A economia gaúcha em 2002

Segundo as estimativas preliminares divulgadas pela Fundação de Economia e Estatística, o Produto Interno Bruto (PIB) do Estado cresceu a uma taxa de 1,8% em 2002, totalizando um valor de R$ 109,7 bilhões, equivalentes a US$ 37,6 bilhões. Considerando-se o crescimento populacional estimado em 1,1%, o PIB per capita expandiu-se 0,7%, atingindo um total de R$ 10,6 mil, equivalentes a US$ 3,6 mil. O crescimento em 2002 é o menor dos últimos quatro anos, menor, inclusive, do que a média dos últimos 11 anos (3,0% ao ano). Ainda que pouco expressivo, esse crescimento no Estado deverá ser superior ao do País, uma vez que o crescimento acumulado até o terceiro trimestre na economia brasileira foi de apenas 0,9% e que projeções do IPEA indicam uma taxa anual de 1,4%. Com esses resultados, o Estado aumentaria sua participação de 8,11% para 8,14% do PIB nacional.
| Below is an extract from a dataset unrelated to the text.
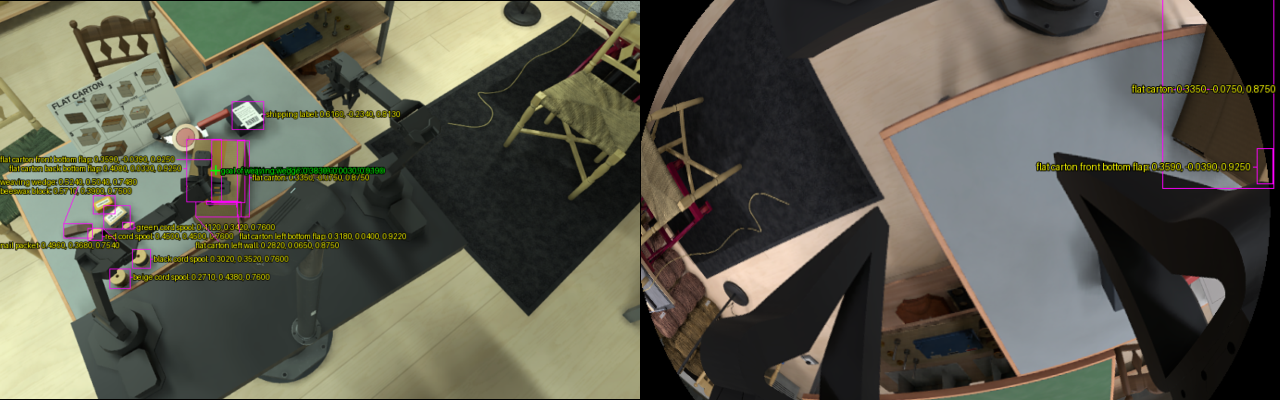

O fraco desempenho da economia gaúcha em 2002 foi fortemente influenciado pela queda verificada na agropecuária (-2,0%), a qual foi compensada pelos resultados positivos na indústria (3,8%) e no setor serviços (1,2%). O setor industrial, com um crescimento um pouco acima da média dos últimos 11 anos (3,5% ao ano), foi favorecido pelo bom desempenho da indústria de transformação (5,4%), que compensou as taxas negativas verificadas na construção civil (-3,3%) e na produção de eletricidade, gás e água (-0,8%). Examinando-se os dados divulgados pelo IBGE relativos à produção física da indústria de transformação (dados acumulados até outubro), destacam-se os desempenhos positivos nos gêneros fumo (33,9%), mecânica (19,7%) e material de transporte (10,1%) e os negativos de mobiliário (-7,3%) e vestuário e calçados (-5,7%). O resultado do setor serviços refletiu a expansão verificada nos segmentos aluguéis, intermediários financeiros, comunicações, alojamento e alimentação, saúde e educação mercantis, serviços domésticos e outros serviços, que, em conjunto, apresentaram um crescimento de 2,4%, o que compensou os desempenhos negativos no comércio (-1,0%) e nos transportes (-1,9%),

A agropecuária do Estado, que teve excelente desempenho em 1999 e 2001 e que não apresentava taxa negativa desde 1996, foi fortemente afetada pelo desempenho negativo da lavoura (-2,4%), que não foi compensado pelo crescimento na produção animal (1,0%). A taxa negativa na lavoura foi resultado das quebras significativas ocorridas nas safras de milho (-35,9%) e de soja (-19,1%). Ambas as culturas tiveram quedas expressivas em suas produtividades, -25,0% e -27,2% respectivamente. As quedas nas produções dessas culturas não foram compensadas pelos crescimentos nas produções de trigo (20,9%), uva (14,5%), fumo (14,0%), maçã (13,9%), arroz (4,3%) e feijão (4,0%). Em relação à produção animal, destacam- -se os crescimentos nas produções de leite (5,1%) e de aves (2,7%).

No que tange às exportações, o Estado manteve-se como o segundo maior exportador, com 10,7% do total nacional. Apesar do fraco desempenho global das exportações (crescimento acumulado de apenas 0,05% até novembro), alguns dos principais produtos da pauta tiveram crescimentos significativos, tais como: motores diesel (90%), óleo de soja em bruto (51%), tratores (43%) e carroçarias (28%).